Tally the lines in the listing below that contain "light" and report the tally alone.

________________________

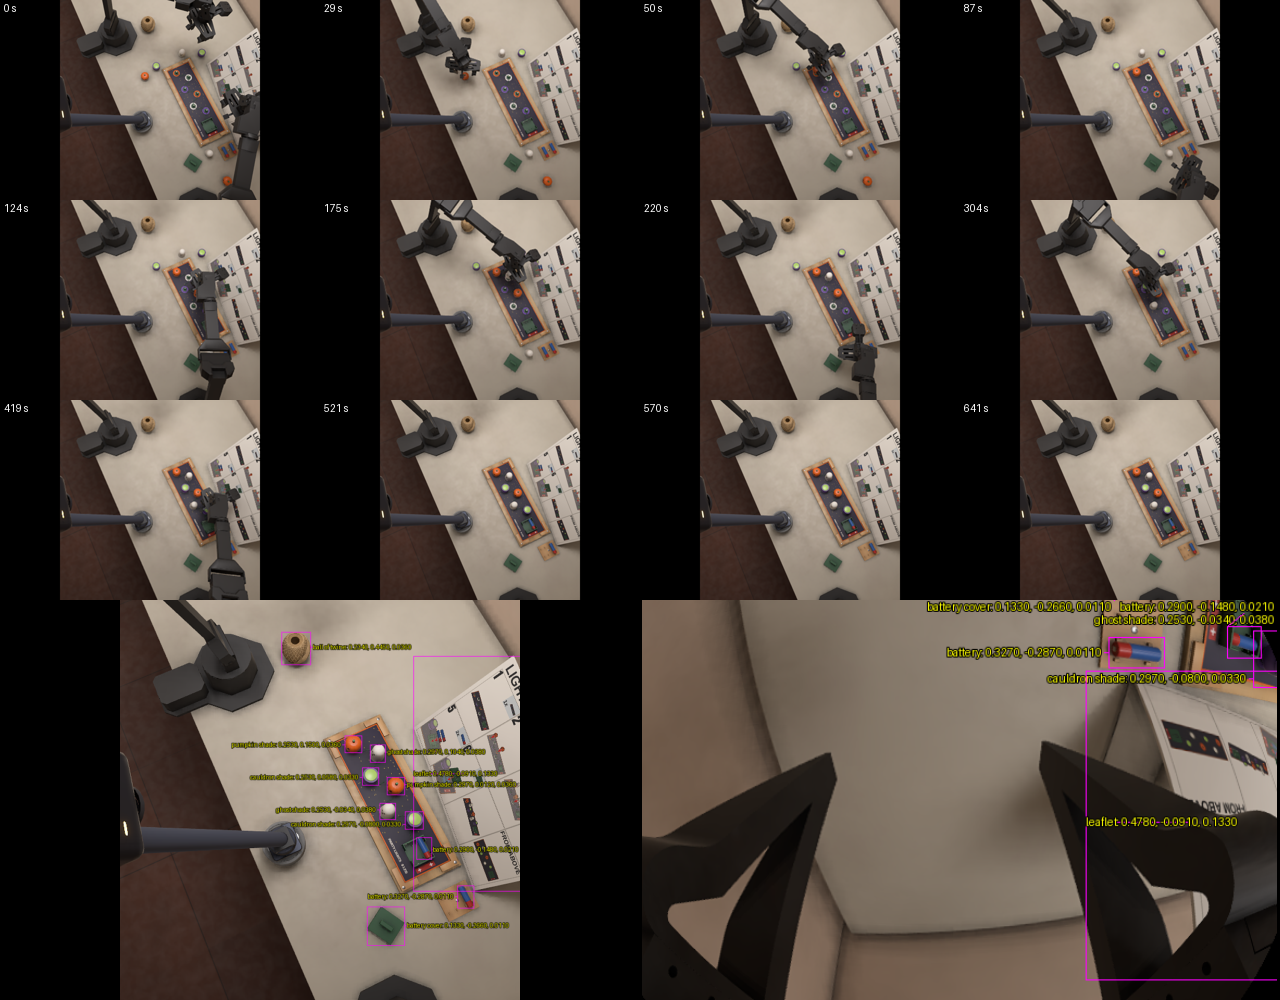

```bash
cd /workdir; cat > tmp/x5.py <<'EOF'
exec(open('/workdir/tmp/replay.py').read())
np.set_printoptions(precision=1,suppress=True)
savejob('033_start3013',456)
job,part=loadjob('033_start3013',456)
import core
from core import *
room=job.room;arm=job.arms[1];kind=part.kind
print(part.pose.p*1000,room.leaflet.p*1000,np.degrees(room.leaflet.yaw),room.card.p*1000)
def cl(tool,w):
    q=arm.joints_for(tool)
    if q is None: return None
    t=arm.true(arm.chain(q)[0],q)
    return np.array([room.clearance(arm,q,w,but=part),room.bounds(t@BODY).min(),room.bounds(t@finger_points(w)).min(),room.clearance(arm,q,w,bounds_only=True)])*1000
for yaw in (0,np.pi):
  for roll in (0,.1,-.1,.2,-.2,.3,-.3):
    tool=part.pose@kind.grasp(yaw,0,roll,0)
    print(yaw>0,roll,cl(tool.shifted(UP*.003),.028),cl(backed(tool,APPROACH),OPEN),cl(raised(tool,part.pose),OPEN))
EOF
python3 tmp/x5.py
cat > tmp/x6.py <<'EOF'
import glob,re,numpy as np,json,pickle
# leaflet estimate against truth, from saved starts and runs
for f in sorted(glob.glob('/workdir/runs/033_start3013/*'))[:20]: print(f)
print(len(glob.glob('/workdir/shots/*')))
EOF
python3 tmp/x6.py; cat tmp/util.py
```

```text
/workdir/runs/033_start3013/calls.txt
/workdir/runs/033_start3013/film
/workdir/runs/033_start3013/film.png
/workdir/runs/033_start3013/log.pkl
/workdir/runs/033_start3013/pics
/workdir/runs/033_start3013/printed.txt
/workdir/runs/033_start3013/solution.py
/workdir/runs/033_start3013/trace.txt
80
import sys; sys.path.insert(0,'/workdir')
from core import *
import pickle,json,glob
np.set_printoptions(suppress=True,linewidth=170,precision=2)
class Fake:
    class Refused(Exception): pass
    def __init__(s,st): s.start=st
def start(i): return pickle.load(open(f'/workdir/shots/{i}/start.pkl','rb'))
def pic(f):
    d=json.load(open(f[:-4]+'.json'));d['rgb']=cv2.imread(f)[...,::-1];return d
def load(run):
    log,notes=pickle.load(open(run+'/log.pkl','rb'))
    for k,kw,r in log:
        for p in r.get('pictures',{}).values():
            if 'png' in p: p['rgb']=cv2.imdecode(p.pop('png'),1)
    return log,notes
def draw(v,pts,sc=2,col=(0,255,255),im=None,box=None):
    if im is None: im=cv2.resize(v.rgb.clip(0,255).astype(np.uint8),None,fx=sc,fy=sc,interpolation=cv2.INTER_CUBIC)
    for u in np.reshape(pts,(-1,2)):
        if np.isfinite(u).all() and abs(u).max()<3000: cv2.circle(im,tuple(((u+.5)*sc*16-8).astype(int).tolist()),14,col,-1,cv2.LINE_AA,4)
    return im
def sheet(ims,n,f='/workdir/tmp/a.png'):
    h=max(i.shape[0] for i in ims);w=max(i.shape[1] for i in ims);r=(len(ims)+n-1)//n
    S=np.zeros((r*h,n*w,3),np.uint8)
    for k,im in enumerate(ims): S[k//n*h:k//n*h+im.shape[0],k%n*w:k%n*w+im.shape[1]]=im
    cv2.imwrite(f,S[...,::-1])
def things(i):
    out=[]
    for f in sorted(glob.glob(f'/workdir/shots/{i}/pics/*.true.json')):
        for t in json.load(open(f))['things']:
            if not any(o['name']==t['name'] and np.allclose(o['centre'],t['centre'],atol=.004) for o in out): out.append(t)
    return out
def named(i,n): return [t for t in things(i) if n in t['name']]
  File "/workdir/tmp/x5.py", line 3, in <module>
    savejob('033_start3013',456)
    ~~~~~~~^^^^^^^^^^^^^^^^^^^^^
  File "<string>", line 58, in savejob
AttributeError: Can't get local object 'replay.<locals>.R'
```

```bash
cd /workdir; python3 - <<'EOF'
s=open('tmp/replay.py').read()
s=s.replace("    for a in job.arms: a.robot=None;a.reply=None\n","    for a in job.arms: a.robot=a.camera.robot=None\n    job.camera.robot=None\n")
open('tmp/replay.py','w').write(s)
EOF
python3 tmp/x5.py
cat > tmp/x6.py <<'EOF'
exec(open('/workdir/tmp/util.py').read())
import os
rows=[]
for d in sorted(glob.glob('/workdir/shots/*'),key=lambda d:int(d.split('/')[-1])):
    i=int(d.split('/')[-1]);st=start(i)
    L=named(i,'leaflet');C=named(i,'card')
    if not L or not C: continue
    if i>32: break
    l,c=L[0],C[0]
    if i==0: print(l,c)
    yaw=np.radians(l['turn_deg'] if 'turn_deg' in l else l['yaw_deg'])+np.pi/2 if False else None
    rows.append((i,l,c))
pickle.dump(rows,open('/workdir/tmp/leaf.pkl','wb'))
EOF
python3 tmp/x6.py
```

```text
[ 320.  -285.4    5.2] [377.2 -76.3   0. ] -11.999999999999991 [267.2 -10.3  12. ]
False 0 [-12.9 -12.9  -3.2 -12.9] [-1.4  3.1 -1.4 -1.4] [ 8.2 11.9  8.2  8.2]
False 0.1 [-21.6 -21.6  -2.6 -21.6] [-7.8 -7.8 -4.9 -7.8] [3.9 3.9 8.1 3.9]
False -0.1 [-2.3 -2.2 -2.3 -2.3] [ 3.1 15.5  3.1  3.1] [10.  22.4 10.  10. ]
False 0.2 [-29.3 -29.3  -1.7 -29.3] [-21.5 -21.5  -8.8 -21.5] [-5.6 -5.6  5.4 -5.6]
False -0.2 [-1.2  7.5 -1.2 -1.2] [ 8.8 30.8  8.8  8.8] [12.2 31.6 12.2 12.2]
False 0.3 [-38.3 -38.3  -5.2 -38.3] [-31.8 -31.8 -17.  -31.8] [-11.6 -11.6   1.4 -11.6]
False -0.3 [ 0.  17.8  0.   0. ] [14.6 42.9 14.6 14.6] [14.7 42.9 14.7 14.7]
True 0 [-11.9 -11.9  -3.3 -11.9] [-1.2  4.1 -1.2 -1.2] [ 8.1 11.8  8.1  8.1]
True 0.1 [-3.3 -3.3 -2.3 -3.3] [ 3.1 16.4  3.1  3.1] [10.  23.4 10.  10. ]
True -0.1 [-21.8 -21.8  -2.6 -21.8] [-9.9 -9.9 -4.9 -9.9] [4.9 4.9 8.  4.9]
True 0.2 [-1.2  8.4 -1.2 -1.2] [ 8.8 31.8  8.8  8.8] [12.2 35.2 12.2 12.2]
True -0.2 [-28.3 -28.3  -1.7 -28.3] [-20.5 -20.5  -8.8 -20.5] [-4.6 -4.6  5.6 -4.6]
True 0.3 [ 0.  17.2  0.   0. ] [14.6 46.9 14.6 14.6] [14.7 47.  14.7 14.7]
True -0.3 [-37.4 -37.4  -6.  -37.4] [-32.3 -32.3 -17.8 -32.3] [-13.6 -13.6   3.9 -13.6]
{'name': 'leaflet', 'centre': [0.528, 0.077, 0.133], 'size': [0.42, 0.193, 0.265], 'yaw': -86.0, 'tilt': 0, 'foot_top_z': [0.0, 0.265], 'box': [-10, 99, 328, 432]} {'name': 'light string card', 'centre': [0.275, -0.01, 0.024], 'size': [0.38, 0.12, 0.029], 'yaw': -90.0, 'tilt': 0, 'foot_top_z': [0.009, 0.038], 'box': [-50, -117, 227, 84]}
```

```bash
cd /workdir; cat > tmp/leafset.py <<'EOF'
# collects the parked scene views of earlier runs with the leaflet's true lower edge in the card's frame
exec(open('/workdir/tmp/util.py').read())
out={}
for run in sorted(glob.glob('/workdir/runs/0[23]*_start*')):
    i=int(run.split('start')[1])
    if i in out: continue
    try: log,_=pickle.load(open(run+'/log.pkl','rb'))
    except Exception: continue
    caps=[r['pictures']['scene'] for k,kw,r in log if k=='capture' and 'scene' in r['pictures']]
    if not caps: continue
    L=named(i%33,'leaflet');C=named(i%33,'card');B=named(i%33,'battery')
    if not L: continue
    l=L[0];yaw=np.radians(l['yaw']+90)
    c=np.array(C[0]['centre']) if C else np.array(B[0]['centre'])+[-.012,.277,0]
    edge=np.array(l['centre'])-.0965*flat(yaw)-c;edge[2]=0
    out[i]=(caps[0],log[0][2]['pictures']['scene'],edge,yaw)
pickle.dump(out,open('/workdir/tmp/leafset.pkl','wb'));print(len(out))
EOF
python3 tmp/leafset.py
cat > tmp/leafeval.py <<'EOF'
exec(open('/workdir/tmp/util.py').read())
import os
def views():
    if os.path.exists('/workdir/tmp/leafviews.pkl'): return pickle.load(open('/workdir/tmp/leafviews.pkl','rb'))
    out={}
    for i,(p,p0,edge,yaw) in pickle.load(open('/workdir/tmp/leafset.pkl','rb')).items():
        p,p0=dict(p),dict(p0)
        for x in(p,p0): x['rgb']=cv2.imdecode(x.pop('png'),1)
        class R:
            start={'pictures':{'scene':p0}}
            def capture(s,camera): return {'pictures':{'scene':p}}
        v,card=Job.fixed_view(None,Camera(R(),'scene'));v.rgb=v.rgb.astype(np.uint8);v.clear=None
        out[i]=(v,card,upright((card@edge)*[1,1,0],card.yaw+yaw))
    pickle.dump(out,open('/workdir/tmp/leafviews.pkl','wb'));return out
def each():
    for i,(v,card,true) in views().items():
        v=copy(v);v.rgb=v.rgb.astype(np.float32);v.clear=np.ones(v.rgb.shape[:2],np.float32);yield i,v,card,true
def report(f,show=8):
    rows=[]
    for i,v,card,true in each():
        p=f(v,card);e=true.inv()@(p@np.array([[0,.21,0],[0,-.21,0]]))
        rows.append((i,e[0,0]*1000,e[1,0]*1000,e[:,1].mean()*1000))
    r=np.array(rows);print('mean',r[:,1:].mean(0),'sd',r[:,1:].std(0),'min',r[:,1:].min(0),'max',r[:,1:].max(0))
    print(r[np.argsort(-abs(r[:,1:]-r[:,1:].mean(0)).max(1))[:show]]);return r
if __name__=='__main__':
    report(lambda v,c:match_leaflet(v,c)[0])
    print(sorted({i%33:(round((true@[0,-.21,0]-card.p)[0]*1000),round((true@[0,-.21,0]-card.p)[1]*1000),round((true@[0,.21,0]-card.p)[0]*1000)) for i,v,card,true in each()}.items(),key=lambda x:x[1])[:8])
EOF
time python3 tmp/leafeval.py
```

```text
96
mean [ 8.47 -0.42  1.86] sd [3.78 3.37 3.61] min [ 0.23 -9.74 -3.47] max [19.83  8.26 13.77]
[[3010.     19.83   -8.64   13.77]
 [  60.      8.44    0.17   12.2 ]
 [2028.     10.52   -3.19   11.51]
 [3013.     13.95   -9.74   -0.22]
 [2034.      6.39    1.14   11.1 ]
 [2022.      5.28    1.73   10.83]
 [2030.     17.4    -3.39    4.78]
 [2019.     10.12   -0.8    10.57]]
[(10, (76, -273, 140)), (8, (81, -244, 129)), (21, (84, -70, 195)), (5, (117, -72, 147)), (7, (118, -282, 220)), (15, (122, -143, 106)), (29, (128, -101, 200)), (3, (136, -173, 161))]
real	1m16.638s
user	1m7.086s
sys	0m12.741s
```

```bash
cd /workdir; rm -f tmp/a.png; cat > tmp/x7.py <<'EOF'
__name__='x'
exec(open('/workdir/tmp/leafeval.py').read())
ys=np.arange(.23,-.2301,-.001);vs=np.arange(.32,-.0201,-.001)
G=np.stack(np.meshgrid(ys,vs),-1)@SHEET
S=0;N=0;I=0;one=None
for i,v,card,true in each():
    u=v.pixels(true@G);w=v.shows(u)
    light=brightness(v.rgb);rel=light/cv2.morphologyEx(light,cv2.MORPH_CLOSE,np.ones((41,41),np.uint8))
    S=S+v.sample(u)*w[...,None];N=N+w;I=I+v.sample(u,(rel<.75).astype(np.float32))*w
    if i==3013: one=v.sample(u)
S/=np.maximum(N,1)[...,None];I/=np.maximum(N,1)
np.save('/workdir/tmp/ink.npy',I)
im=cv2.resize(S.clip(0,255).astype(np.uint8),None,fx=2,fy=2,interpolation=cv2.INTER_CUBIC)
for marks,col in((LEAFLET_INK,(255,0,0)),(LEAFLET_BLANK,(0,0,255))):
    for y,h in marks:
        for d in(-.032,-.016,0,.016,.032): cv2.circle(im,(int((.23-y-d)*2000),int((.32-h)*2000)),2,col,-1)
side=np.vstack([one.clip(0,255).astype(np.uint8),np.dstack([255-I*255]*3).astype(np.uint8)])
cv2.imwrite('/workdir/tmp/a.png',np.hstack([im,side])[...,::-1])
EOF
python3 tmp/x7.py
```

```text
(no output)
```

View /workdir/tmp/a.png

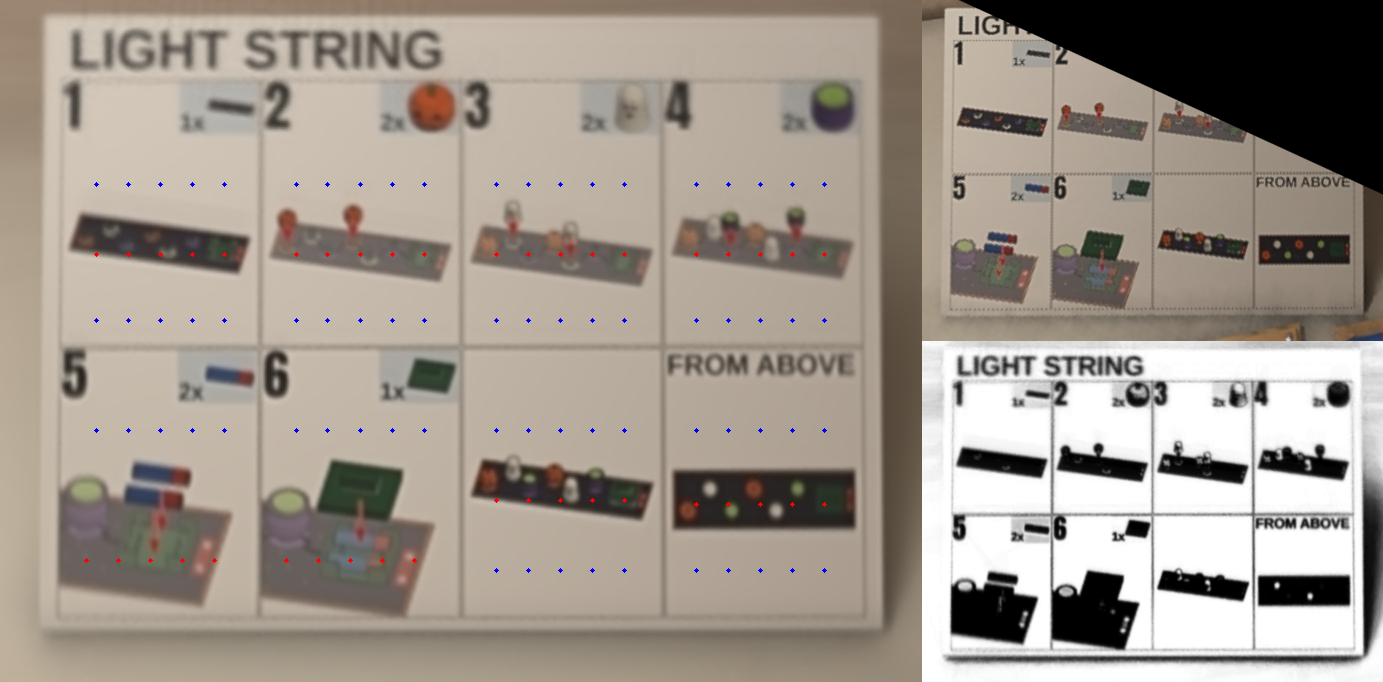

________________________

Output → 2